Дав положительный ответ на любой из подобных вопросов, присяжные имели право назначить сумму компенсации нанесенного ZeniMax ущерба по своему усмотрению.
«Вы все хорошо потрудились, – закончил свою речь судья Кинкид, прежде чем отправить присяжных на совещание. – Я знаю, что вы устали – это можно понять, глядя на ваши лица. У вас красные глаза и все такое – как, впрочем, и у меня. И все же будьте готовы вернуться сюда в понедельник и потрудиться как следует. И я, и вы вернемся сюда после отдыха во всеоружии. До скорой встречи!».

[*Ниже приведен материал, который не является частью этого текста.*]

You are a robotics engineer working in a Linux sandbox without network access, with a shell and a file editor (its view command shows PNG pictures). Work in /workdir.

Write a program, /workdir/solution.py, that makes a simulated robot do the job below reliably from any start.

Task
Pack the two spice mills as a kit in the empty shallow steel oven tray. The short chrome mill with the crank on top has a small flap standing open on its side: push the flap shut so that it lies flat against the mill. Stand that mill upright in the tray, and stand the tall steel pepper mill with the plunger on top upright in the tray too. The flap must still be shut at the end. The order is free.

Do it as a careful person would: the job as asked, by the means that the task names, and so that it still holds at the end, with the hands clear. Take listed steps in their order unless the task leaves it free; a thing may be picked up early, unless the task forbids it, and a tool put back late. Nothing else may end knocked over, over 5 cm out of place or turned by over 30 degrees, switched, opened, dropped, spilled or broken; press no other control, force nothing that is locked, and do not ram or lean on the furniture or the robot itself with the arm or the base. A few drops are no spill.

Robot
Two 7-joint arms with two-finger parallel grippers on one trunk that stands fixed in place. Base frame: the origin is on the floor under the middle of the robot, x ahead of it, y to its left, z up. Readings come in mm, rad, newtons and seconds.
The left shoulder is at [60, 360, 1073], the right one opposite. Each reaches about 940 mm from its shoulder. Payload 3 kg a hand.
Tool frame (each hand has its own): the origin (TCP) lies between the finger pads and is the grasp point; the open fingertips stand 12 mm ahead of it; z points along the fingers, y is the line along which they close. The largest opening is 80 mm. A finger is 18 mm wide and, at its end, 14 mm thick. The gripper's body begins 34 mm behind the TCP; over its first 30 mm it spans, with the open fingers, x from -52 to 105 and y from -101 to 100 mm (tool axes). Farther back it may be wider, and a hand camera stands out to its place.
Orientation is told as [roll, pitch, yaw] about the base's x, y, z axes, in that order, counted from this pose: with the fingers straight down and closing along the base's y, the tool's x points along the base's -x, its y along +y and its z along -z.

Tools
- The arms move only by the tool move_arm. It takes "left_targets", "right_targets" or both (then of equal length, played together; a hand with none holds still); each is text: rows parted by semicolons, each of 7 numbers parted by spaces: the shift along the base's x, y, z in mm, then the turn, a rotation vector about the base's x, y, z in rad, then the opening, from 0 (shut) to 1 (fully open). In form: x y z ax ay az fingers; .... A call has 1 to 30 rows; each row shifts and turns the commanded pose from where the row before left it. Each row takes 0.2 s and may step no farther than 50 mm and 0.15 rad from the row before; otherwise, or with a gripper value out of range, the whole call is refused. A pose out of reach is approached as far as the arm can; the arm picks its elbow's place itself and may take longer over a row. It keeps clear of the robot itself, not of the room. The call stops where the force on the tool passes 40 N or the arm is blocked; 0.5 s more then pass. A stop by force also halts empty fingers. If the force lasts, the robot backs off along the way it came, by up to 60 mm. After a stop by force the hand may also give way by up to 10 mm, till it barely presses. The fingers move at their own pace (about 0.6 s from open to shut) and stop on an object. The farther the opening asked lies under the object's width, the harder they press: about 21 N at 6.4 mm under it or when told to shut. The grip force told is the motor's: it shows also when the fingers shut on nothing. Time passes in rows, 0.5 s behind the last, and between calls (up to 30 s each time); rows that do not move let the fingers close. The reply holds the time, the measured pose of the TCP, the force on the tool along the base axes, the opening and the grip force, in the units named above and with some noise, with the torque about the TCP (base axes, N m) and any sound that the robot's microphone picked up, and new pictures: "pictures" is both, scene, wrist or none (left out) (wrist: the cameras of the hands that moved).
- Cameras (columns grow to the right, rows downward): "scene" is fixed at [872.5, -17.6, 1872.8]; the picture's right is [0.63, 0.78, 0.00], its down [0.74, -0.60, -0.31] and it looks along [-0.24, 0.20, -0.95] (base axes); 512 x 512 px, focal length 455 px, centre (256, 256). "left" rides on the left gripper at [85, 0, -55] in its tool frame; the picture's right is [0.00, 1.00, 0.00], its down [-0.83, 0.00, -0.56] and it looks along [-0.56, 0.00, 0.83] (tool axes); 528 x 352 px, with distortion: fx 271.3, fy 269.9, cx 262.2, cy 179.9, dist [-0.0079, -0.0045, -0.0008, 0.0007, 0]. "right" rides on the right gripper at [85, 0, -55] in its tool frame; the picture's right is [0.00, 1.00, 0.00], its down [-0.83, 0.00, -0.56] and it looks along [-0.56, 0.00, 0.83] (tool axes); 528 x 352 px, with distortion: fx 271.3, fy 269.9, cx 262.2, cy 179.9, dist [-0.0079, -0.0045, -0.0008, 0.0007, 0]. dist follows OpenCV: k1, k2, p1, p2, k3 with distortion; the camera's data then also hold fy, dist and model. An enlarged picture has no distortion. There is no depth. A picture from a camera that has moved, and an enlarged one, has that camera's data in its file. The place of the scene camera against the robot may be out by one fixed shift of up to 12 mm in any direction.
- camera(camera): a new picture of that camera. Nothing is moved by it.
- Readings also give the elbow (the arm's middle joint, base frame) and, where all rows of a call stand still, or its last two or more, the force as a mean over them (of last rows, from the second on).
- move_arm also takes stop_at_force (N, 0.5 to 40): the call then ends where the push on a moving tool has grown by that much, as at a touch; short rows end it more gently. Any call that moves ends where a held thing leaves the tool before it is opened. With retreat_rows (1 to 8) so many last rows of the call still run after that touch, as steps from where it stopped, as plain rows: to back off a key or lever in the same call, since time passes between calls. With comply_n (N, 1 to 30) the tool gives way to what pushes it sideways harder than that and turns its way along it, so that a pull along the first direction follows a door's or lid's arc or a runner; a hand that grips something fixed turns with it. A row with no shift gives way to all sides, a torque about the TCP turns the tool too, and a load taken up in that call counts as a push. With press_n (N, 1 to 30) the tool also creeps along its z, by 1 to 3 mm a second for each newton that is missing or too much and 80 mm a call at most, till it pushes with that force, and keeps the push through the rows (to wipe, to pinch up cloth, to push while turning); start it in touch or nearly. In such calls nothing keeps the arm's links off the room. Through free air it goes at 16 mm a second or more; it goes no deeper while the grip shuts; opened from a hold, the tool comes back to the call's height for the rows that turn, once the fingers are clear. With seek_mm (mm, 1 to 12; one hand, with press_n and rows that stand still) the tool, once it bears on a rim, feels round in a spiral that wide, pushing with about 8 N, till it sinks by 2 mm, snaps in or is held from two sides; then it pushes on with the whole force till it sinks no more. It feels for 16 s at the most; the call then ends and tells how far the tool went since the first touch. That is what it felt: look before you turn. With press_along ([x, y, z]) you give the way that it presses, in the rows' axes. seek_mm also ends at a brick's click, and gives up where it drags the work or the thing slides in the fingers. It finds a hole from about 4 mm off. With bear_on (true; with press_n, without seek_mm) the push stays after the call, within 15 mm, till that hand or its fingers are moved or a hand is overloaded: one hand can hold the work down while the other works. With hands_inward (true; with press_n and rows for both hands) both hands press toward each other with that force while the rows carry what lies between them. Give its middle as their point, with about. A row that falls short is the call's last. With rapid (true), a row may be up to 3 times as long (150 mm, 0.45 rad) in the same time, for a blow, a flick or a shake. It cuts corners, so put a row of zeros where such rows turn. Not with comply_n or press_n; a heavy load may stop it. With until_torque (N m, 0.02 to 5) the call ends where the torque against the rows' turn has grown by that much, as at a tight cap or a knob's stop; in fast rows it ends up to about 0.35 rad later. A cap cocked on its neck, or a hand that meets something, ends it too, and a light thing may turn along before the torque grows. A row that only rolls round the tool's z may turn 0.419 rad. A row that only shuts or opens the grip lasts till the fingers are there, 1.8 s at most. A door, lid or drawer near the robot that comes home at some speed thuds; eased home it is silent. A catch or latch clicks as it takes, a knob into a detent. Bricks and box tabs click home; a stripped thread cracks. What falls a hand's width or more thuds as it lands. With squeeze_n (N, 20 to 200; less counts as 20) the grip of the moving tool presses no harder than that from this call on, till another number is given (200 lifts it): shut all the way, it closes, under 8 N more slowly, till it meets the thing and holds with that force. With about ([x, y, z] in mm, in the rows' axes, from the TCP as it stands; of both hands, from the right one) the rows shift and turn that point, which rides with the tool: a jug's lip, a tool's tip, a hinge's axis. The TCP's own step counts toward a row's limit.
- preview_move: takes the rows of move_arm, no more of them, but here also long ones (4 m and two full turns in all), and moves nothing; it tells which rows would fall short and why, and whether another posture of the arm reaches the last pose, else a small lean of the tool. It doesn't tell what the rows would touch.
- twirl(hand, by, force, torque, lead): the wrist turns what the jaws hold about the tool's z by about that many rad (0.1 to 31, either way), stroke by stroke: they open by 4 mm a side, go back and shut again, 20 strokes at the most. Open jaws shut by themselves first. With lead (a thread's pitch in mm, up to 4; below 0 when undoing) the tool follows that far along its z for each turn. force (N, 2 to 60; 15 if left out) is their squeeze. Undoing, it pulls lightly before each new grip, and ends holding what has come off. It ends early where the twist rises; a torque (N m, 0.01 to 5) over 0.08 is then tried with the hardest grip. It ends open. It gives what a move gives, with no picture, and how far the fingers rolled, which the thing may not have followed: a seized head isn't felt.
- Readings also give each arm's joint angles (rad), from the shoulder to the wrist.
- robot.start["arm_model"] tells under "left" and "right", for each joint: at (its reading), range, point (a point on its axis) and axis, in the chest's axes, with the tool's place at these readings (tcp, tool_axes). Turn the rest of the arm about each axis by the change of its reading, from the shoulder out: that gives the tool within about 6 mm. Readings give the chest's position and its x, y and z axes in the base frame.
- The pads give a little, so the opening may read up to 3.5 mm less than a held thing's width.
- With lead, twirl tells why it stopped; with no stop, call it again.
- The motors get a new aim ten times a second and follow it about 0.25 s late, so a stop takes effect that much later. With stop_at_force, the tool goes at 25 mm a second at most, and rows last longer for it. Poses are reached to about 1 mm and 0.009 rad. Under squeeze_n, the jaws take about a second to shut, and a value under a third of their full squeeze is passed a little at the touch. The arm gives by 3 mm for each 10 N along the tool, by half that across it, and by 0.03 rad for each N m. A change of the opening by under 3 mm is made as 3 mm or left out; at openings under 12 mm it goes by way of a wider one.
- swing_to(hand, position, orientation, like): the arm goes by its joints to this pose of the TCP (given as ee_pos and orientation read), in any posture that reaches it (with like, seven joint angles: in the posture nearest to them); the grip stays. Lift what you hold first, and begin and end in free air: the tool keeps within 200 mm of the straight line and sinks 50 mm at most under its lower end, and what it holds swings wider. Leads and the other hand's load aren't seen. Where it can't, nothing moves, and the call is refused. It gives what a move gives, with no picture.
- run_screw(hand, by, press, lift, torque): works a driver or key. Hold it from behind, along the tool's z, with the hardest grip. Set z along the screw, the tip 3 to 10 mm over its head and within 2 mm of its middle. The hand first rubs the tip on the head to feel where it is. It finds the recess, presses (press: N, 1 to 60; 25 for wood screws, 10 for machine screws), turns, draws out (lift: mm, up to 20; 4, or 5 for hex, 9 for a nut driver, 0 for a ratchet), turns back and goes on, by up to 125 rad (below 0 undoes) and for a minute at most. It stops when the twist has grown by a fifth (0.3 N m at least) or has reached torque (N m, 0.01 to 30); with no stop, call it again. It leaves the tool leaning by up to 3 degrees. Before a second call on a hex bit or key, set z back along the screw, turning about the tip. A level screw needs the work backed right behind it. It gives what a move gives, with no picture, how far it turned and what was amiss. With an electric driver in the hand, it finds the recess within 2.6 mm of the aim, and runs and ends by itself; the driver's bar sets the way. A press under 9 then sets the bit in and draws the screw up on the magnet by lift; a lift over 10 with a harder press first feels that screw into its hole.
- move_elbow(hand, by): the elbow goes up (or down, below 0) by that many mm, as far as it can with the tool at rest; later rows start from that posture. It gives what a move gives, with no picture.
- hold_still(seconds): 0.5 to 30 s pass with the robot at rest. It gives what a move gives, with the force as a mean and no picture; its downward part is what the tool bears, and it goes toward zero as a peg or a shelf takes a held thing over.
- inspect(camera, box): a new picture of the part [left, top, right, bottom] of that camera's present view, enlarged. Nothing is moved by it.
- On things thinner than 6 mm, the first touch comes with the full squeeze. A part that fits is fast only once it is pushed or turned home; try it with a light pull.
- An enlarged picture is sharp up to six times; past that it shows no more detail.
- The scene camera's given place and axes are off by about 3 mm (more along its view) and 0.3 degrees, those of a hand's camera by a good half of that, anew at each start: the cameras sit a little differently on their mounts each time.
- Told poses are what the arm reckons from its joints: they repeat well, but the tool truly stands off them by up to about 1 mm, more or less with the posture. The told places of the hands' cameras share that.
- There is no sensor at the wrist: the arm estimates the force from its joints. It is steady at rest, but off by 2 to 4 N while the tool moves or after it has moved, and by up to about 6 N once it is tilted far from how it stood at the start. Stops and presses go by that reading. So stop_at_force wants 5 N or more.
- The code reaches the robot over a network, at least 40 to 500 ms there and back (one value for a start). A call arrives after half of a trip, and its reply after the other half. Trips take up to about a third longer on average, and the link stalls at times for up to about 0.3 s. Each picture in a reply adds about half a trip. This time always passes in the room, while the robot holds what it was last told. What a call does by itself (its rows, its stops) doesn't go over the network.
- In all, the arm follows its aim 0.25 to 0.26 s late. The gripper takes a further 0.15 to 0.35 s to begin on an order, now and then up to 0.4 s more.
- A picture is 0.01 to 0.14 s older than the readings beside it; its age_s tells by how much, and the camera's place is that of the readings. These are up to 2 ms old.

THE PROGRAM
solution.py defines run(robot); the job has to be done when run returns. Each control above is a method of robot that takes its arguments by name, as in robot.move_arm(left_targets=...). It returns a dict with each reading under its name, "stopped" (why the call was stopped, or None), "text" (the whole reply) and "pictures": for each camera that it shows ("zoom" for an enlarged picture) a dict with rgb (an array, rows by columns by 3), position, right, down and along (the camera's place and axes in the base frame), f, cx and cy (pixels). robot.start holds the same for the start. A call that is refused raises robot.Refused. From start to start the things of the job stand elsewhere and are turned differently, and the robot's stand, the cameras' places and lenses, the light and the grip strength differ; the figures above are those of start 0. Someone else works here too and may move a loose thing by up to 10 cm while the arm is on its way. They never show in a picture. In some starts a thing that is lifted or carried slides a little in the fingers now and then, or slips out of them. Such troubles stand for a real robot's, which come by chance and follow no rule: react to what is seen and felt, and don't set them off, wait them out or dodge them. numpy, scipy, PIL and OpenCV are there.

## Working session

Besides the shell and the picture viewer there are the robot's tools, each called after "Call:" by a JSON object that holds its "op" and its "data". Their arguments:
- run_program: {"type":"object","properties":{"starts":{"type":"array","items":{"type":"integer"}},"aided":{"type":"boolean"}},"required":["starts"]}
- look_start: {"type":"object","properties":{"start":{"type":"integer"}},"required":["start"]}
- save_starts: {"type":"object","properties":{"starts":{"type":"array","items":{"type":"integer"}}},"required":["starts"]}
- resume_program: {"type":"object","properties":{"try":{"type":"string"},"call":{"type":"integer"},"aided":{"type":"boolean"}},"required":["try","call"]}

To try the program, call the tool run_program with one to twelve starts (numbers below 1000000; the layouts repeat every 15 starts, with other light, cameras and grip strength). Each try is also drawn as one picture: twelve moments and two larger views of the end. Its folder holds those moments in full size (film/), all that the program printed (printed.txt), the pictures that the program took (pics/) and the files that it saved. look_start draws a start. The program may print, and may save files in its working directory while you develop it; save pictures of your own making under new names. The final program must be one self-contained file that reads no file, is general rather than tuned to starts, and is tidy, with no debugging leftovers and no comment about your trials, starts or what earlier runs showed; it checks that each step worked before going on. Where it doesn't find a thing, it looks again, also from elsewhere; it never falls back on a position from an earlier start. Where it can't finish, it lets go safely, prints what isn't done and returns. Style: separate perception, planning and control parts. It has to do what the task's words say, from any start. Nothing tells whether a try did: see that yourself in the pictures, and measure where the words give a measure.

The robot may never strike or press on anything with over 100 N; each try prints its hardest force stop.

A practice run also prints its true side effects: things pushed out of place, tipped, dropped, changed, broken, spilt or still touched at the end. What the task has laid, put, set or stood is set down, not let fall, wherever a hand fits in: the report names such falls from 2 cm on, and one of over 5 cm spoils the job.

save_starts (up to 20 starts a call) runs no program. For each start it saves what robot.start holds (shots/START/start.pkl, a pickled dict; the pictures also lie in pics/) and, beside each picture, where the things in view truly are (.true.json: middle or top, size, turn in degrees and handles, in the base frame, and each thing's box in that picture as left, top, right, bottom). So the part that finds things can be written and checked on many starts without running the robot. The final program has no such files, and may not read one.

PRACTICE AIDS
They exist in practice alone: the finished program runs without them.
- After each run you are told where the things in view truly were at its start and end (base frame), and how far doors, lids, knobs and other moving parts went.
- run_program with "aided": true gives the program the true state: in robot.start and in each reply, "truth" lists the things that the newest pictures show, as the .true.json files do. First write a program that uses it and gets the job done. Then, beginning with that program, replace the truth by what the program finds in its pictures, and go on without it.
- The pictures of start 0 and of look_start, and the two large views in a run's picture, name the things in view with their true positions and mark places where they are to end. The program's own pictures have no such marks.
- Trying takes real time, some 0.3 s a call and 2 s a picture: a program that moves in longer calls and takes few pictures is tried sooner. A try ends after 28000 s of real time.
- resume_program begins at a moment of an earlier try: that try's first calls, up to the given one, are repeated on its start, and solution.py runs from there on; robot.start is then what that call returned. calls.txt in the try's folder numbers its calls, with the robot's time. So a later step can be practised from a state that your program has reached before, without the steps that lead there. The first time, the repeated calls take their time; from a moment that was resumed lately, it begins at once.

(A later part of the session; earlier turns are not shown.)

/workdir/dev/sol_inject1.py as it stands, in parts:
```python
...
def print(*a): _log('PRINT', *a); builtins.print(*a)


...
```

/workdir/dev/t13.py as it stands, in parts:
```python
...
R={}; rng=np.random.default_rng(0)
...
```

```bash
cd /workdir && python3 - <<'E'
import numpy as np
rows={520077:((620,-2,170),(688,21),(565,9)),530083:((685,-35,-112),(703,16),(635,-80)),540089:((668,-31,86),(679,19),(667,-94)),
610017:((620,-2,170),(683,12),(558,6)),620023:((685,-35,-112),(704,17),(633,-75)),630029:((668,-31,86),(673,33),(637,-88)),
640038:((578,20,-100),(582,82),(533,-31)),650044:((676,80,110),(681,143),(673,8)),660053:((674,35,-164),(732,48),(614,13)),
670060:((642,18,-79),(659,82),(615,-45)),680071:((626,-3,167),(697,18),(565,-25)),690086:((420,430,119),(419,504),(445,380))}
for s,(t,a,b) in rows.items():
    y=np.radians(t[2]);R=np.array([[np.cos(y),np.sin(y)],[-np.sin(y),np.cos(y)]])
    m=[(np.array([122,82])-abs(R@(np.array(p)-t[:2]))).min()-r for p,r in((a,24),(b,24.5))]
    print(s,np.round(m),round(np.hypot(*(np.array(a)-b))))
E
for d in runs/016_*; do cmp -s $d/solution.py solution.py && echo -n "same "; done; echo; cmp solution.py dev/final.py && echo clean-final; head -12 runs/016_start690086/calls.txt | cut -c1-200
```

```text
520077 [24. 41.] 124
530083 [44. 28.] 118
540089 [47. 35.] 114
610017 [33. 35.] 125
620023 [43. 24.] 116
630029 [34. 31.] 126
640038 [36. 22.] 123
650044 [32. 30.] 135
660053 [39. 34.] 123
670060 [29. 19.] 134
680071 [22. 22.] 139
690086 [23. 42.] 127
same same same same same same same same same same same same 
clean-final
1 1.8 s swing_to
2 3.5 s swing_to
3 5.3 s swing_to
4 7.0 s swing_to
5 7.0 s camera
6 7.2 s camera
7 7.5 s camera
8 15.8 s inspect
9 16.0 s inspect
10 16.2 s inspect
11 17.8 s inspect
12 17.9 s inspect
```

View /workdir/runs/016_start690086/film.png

«На следующей неделе я должен вернуться на работу! – с восторгом сообщил Лаки, беседуя с Николь в своем гостиничном номере. – Разумеется, все зависит от того, как долго будут совещаться присяжные. Но суть в том, что я скоро вернусь».
«Ура! – обрадовалась девушка. – Мы по тебе соскучились».
«Ага, – ответил Лаки. – Было бы здорово вернуться к нормальной жизни».
Николь Эдельманн так и не поняла, что он подразумевал под «нормальной жизнью» – порядок дел до суда или разрешение окончательно вернуться на работу. Но его голос тогда звучал так устало, и ей не хотелось приставать с расспросами. К тому же ей до смерти хотелось узнать подробности о том, как продвигались дела в Далласе. «Расскажи, если это не запрещено, – попросила она. – Или это все еще, видите ли, сверхсекретная информация и все такое?»